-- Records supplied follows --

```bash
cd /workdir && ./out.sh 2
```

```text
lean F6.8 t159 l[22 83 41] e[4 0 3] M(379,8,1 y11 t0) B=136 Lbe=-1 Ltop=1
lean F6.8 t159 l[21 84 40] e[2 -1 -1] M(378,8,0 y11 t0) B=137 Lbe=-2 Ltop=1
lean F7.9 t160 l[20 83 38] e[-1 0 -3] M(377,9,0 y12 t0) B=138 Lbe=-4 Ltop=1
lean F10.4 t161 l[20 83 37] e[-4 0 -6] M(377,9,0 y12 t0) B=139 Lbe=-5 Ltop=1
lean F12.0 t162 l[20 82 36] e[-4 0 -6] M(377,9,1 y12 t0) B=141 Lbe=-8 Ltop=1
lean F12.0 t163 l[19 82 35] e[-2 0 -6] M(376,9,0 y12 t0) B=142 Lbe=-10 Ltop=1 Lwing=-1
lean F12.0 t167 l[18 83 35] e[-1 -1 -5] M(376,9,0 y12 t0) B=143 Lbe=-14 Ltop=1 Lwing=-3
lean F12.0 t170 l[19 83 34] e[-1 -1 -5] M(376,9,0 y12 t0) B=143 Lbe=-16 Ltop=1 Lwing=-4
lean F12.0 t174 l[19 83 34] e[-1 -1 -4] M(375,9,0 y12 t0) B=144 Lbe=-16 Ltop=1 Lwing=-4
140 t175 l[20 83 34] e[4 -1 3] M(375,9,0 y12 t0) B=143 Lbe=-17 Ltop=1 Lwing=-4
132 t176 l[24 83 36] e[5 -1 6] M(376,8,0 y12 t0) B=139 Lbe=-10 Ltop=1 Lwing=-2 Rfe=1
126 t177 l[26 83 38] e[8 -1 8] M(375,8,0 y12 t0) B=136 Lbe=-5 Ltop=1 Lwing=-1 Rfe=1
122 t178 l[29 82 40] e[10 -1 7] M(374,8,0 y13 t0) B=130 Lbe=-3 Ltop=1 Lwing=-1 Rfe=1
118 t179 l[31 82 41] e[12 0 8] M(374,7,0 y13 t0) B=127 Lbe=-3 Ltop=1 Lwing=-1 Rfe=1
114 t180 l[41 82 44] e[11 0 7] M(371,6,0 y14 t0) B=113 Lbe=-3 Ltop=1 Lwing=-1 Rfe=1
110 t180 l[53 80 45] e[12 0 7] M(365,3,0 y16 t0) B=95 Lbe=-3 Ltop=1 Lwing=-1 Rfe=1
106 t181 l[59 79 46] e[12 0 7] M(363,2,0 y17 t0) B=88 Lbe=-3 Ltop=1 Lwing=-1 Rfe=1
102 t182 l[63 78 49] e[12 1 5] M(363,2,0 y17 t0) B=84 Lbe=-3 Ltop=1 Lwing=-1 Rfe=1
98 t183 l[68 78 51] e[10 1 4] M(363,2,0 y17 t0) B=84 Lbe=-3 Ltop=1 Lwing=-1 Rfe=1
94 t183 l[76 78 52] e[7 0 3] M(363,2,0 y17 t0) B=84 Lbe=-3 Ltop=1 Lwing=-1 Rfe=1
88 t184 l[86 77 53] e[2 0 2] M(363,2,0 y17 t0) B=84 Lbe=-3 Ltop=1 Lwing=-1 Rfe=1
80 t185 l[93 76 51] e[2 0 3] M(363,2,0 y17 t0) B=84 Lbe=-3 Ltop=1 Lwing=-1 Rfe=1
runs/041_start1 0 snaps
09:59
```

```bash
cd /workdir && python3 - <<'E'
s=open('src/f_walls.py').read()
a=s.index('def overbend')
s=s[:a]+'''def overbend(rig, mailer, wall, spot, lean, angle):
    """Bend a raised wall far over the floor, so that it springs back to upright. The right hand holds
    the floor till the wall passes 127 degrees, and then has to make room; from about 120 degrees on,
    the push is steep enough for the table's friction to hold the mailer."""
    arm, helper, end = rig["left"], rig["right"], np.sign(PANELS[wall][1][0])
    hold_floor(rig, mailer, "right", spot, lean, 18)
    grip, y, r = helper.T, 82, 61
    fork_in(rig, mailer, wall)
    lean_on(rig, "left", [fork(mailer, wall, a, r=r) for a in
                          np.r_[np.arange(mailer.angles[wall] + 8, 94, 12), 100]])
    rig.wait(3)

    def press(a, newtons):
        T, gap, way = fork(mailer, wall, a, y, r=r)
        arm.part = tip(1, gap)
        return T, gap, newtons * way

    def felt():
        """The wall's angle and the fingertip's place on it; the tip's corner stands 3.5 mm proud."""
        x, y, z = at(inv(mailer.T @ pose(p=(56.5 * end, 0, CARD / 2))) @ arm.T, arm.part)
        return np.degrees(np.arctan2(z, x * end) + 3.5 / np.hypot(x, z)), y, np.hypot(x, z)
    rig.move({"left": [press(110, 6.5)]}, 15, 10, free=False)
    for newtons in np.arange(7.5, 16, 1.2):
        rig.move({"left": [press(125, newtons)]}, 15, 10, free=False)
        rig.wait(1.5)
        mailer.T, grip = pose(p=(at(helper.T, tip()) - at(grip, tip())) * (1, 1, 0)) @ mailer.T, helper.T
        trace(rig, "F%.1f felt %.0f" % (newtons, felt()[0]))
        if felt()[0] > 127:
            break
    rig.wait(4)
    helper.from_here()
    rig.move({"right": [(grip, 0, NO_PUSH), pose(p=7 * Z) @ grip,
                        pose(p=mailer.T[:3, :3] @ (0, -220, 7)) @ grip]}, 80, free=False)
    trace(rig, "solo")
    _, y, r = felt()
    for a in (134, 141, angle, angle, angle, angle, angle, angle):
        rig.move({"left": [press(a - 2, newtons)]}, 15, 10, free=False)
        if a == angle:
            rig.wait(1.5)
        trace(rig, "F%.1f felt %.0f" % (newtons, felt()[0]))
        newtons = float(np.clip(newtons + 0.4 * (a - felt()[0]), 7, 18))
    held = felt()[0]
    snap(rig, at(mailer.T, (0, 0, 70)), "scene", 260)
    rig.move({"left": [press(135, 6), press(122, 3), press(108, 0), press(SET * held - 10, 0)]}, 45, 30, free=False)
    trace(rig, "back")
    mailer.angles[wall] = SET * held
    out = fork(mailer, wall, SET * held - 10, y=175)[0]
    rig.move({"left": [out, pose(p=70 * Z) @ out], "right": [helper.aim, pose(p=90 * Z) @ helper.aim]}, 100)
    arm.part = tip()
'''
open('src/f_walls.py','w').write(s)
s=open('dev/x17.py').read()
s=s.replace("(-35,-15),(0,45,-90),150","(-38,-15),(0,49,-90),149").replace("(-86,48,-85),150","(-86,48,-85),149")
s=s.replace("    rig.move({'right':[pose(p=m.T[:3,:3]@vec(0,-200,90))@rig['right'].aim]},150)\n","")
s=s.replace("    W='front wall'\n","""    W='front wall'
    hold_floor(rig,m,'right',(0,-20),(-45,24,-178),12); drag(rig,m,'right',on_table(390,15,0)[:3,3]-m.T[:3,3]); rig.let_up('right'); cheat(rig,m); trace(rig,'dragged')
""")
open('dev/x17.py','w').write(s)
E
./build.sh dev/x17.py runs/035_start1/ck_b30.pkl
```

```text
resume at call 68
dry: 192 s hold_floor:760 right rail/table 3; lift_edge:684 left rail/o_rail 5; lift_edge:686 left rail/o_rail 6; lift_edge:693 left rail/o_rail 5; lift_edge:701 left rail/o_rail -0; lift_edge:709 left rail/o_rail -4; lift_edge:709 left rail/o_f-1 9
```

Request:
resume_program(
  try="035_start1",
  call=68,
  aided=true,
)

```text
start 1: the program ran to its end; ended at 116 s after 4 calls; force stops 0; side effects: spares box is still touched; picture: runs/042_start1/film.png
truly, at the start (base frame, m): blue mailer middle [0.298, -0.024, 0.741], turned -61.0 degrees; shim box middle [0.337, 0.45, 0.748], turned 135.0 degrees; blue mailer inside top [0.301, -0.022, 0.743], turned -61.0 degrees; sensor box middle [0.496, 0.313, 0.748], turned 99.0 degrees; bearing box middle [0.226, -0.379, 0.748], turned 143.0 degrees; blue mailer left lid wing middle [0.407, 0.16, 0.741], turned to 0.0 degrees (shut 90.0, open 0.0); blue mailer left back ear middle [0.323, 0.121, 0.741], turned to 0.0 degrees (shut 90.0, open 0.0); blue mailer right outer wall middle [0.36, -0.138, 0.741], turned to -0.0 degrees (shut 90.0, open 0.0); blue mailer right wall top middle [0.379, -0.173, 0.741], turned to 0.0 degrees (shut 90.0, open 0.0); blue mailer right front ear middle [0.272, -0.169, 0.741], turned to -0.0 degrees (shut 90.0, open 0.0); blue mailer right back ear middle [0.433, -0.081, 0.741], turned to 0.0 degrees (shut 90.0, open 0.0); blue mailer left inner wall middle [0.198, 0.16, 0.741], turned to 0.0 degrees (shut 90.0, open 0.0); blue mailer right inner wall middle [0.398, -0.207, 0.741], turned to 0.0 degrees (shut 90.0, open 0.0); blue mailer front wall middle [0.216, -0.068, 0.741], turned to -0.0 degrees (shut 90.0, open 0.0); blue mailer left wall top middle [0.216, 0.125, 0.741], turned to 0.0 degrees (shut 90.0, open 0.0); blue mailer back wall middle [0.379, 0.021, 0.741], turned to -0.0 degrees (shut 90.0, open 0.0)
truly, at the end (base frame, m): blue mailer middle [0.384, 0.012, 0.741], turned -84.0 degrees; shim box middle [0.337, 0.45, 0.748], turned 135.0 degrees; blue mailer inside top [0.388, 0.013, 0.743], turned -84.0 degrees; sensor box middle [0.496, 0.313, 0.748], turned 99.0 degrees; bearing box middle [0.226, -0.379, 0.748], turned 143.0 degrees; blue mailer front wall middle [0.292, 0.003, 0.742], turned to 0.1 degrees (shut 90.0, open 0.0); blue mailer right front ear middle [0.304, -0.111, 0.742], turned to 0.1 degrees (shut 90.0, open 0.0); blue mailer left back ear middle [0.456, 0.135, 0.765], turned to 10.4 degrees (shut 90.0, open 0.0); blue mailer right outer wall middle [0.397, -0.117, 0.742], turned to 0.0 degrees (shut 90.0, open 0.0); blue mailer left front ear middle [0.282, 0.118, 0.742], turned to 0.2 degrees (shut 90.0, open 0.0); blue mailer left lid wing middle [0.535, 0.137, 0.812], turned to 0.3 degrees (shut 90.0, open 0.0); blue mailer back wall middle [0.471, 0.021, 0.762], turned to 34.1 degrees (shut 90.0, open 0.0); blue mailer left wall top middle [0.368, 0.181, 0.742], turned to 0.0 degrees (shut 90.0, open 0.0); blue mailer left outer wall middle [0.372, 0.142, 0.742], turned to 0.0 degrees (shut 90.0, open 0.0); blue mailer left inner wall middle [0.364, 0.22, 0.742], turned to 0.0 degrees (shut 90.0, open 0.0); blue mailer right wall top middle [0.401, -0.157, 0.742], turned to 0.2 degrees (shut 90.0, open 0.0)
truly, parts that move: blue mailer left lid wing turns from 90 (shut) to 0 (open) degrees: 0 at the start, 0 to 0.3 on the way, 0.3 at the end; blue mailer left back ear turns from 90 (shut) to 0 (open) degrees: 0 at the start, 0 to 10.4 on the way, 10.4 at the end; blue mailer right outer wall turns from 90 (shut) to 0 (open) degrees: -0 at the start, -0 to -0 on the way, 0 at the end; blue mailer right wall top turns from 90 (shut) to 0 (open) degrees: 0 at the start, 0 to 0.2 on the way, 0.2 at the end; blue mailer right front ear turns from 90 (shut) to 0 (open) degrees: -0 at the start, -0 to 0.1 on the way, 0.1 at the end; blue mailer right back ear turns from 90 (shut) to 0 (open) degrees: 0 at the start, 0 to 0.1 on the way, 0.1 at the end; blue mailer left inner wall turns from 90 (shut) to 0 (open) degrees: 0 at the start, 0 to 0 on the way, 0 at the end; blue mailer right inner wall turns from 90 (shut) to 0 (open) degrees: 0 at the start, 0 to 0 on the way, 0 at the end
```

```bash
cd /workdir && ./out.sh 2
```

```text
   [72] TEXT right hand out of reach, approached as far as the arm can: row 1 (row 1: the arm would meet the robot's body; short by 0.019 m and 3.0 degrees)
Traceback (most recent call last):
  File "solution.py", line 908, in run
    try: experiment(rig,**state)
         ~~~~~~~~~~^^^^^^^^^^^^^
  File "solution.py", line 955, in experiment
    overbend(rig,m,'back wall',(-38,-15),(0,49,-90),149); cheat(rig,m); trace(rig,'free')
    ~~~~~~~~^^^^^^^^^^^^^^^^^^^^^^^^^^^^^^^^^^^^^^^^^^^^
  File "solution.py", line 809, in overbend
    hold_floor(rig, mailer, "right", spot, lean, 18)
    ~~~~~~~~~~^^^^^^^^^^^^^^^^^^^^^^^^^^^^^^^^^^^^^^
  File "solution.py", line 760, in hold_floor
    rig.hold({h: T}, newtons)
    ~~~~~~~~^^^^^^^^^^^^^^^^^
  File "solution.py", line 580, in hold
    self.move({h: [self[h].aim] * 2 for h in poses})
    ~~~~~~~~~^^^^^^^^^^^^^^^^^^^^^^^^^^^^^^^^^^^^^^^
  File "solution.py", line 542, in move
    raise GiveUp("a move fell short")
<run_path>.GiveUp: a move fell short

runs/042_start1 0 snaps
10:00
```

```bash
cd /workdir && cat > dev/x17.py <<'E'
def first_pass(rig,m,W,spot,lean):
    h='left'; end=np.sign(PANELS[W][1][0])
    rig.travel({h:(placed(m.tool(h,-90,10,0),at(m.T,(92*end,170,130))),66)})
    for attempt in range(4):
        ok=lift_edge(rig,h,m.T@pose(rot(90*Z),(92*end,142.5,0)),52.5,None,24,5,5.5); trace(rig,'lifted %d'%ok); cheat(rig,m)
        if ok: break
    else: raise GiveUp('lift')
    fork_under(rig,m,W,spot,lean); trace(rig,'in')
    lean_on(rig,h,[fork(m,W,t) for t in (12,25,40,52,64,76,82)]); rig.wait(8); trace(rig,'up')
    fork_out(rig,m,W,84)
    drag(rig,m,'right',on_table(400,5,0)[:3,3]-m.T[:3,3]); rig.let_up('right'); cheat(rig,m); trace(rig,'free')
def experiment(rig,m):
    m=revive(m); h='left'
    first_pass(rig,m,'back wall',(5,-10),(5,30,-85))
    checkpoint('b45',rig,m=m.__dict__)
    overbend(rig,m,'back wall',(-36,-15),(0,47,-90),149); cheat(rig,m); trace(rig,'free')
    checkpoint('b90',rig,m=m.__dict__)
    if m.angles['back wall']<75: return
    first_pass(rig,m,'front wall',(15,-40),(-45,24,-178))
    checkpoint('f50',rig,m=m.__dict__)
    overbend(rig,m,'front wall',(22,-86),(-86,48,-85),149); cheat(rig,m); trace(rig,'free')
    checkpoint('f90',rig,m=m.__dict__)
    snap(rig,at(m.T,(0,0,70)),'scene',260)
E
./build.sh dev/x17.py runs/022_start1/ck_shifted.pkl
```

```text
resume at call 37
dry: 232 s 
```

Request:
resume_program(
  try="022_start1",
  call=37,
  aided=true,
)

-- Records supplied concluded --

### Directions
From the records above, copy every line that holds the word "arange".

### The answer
                          np.r_[np.arange(mailer.angles[wall] + 8, 94, 12), 100]])
    for newtons in np.arange(7.5, 16, 1.2):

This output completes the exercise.